Any significant obstruction of the urethra: To keep open the urethra for urination, a surgical stent is placed.

Home Remedies For Testicular Cancer In Dogs

  • Once the surgery is over, activities of your dog should be restricted for about 2 weeks to allow recuperation and incision healing.
  • A restrictive e-collar can be used for 2 weeks.

How To Prevent Testicular Cancer In Dogs?

The causes for testicular cancer in dogs are mostly idiopathic and geriatric so Prevention is not possible. Neutering the dogs is best way of prevention.

Affected Dog Breeds Of Testicular Cancer

Afghan Hound, Airedale Terrier, Beagle, Boxer, Collie, Doberman Pinscher, German Shepherd, Maltese, Weimaraner, Shetland Sheepdog, Male Dogs

Causes And Prognosis For Testicular Cancer In Dogs

1. Causes:

  • Hereditary
  • Older dogs- male dogs over eight years old
  • Higher in intact dogs
  • Exposure to toxic chemicals (1,4-dichlorobenzene, doxorubicin, phenylbutazone), pesticides and herbicides, nitrosamines, cyclophosphamide, etc

2. Types:

Primary testicular cancer: Cancer that starts off in the testicle region itself is called primary cancer. Most primary cancers are aggressive and are with high metastatic potential.

Secondary testicular cancer: Cancer that originates in another organ and spreads or metastasizes to the testicular region.

3. Mortality:

Benign types of Testicular cancer mortality rate are almost zero. Primary testicular cancer is highly aggressive and it should be diagnosed early as well as treated promptly. Unfortunately, it has high case fatality rate and < 50% of dogs survive more than 6 months from the time of diagnosis of primary types of cancer.

4. Prognosis:

Prognosis can fluctuate depending on the time of diagnosis and severity of the testicular cancer. In general, if the tumor is diagnosed early on, prior to any metastasis, chemotherapy and radiation treatment may be effective. If there is any significant metastasis, vets may suggest against traditional treatment and will provide treatments to pacify the dog’s clinical signs to make them feel better.
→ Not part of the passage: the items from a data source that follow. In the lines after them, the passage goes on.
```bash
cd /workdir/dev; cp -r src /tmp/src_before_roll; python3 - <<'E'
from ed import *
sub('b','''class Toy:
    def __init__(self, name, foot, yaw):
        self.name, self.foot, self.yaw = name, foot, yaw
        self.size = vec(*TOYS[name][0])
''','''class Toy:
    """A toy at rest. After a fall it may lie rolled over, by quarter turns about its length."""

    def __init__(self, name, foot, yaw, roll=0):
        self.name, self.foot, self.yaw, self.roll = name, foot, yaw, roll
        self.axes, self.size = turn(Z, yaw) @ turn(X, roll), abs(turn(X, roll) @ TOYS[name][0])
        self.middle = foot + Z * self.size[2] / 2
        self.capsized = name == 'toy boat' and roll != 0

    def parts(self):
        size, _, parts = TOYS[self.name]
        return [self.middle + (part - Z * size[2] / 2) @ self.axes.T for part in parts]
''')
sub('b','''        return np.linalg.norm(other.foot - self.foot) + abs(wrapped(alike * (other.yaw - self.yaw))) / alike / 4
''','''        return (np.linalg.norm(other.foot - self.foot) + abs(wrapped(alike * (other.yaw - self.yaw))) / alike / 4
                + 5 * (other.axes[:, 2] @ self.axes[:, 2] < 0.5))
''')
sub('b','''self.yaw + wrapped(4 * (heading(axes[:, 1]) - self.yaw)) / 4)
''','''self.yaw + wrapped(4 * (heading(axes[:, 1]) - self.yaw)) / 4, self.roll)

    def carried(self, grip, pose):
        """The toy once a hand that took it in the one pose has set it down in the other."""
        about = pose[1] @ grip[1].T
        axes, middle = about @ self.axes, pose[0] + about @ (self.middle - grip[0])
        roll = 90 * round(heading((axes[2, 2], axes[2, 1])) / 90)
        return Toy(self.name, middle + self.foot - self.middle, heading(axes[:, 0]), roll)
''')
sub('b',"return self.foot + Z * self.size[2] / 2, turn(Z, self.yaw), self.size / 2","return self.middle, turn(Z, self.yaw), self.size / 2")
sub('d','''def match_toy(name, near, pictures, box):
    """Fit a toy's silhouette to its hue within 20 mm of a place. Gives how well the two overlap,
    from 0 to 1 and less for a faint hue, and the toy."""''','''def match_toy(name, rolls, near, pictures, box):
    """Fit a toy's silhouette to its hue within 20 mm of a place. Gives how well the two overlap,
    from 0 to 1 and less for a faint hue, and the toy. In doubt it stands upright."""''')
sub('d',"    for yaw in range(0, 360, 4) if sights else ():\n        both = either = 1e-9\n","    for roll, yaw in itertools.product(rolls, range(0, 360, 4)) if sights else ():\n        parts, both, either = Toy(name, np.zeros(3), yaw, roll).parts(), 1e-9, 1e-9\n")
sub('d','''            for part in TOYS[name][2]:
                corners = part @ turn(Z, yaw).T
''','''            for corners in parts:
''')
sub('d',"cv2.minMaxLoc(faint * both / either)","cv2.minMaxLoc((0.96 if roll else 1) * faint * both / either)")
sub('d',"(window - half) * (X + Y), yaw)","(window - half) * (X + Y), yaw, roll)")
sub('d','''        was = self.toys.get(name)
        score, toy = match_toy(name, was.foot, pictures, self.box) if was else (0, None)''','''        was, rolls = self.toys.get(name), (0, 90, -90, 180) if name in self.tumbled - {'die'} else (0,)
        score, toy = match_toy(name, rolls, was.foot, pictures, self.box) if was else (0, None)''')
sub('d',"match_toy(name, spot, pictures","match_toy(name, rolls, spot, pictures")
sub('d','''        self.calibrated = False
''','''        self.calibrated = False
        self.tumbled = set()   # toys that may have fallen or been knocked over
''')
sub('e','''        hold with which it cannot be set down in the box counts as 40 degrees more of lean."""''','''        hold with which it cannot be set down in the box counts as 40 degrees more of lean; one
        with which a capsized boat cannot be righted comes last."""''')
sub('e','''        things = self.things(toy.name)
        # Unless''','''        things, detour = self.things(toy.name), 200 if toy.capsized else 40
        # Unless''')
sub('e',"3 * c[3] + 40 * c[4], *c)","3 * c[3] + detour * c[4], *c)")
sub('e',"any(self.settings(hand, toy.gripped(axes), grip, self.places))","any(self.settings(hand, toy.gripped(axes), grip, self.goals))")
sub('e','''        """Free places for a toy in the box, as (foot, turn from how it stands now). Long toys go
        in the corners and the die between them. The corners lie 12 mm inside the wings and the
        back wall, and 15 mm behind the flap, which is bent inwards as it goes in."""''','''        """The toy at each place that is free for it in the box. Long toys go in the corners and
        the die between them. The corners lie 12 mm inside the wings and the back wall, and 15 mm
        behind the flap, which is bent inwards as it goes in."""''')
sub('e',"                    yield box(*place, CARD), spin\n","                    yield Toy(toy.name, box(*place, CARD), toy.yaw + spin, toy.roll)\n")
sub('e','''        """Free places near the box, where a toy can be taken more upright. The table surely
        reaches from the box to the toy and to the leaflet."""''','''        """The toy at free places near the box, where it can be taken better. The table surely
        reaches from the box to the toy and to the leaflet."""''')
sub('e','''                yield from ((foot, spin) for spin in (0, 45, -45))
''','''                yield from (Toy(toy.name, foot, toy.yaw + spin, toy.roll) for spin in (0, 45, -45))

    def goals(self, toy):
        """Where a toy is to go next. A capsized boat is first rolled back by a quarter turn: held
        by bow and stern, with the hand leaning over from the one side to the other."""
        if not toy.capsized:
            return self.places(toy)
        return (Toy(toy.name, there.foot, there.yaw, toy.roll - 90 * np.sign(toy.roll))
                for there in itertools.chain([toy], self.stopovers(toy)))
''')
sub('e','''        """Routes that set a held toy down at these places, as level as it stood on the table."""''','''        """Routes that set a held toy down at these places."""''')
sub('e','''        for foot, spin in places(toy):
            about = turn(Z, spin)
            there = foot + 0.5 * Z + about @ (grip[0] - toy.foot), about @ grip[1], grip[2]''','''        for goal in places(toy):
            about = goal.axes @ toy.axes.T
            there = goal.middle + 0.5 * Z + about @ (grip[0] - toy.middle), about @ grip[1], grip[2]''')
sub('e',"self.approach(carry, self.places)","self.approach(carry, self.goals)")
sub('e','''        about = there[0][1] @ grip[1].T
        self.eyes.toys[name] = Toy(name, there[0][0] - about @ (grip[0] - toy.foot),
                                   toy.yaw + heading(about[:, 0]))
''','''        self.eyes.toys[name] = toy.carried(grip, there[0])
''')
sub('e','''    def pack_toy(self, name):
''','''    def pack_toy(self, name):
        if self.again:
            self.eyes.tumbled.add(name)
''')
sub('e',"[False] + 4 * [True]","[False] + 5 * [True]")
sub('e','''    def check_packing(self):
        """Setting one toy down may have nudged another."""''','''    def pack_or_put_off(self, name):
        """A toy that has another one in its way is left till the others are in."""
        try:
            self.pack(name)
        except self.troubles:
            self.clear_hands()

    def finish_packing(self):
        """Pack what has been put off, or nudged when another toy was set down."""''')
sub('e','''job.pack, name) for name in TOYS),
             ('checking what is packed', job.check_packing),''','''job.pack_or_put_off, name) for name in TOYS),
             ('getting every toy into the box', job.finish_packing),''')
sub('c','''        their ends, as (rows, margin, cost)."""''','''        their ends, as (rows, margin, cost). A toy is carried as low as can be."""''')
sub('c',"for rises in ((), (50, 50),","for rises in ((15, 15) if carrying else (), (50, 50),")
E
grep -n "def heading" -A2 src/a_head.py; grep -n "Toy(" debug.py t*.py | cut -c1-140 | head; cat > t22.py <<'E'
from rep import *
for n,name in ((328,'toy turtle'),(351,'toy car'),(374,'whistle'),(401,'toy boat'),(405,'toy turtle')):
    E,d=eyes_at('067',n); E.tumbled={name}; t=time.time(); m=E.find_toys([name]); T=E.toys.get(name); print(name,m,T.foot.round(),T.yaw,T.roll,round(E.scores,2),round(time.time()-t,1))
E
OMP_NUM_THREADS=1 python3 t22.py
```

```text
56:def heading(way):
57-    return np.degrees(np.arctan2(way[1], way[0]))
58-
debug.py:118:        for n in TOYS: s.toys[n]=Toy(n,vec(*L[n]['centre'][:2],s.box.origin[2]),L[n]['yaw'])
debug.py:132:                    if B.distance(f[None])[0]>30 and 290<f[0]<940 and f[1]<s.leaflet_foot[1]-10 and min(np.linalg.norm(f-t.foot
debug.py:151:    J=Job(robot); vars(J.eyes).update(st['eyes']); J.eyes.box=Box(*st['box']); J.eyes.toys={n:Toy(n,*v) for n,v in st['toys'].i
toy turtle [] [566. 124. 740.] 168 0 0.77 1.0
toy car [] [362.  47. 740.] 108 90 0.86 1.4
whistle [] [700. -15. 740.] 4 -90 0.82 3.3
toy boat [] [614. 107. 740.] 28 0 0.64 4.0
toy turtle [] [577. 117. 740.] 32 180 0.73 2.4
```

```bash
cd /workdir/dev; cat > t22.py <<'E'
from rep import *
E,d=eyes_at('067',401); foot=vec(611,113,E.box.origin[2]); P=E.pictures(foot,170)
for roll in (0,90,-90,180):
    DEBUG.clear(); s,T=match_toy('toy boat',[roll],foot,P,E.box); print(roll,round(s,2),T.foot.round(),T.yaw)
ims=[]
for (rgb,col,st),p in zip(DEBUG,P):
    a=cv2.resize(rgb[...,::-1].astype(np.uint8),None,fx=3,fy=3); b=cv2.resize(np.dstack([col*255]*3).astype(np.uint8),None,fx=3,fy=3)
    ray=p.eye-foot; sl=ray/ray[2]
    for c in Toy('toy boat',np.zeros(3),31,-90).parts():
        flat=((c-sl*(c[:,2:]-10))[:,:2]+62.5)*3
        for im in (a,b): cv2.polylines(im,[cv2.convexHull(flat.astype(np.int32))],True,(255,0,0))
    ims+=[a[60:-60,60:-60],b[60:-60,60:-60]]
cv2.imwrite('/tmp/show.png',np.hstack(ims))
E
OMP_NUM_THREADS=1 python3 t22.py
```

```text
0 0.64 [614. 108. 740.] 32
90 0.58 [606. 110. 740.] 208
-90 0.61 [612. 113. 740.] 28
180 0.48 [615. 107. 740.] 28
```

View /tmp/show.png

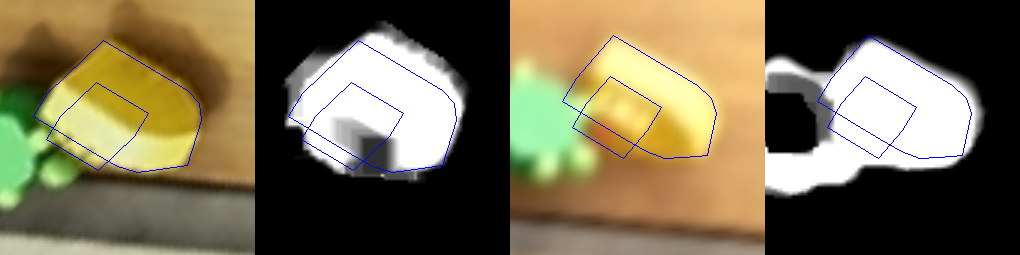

When To See A Vet For Testicular Cancer In Dogs?

Contact your vet right away, if you notice any of the following:

  • Swelling of either or both testicles
  • Hematuria (Blood in the urine)
  • Dysuria/ Stranguria (Difficulty urinating)

Food Suggestions For Testicular Cancer In Dogs

  • High Protein, Low Carbs, Good Fats and antioxidants and cancer-fighting nutrients
  • Protein should comprise 40% of dogs’ calories. Fresh, lean protein (Lean white fish such as cod, grouper, haddock, lean cuts of beef, pork loin)
  • Fats: Salmon, herring, mackerel, lake trout, tuna and sardines
  • Vitamin-rich fruits and veggies: Legumes, snap peas, green beans, carrots, cauliflower, broccoli, cabbage, tomatoes, citrus fruits, Blueberries, strawberries, cherries etc

Conclusion

If testicular cancer is detected early, before any metastasis has happened, then survival time can be extended with more definitive treatment. If the cancer has metastasized to distant regions, management of disease symptomatically is often performed as long as possible.

The chances of recovery for metastasized testicular cancer are poor. Once quality of life has declined or clinical signs cannot be controlled, Euthanasia may be required.